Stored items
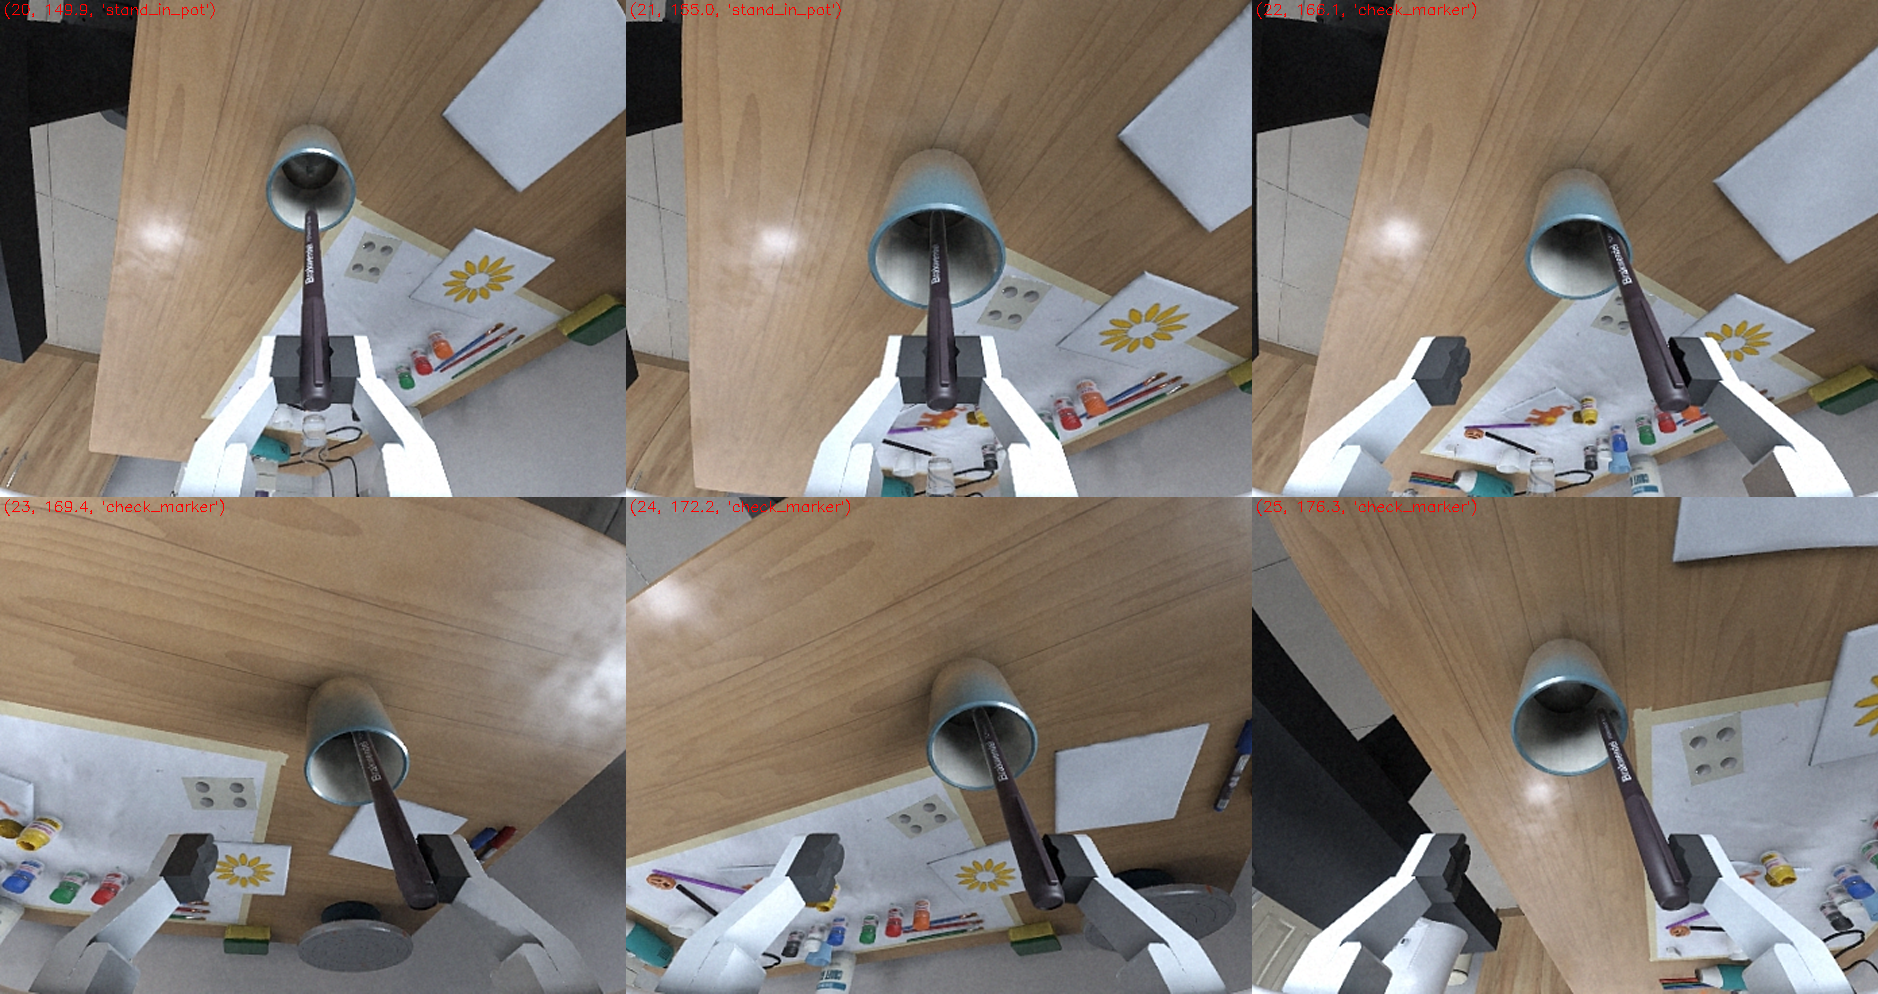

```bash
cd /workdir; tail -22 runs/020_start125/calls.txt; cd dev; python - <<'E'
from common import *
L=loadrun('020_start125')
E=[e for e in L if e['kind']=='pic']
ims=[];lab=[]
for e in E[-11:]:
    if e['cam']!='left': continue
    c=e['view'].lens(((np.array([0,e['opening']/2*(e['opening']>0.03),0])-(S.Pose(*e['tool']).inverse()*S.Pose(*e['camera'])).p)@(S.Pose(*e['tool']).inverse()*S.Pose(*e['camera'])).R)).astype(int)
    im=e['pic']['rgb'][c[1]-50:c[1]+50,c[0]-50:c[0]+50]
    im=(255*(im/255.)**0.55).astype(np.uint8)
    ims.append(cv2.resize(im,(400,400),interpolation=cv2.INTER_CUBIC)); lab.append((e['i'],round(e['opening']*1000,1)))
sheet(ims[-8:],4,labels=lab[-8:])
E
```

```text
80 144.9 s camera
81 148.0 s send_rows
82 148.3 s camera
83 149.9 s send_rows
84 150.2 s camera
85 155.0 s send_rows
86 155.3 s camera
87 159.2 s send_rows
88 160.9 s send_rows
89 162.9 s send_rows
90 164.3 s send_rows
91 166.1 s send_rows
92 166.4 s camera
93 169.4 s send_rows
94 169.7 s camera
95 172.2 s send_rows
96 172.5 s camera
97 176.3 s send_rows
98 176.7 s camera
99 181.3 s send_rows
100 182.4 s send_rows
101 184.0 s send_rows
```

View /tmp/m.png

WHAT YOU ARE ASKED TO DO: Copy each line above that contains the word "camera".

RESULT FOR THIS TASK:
    c=e['view'].lens(((np.array([0,e['opening']/2*(e['opening']>0.03),0])-(S.Pose(*e['tool']).inverse()*S.Pose(*e['camera'])).p)@(S.Pose(*e['tool']).inverse()*S.Pose(*e['camera'])).R)).astype(int)
80 144.9 s camera
82 148.3 s camera
84 150.2 s camera
86 155.3 s camera
92 166.4 s camera
94 169.7 s camera
96 172.5 s camera
98 176.7 s camera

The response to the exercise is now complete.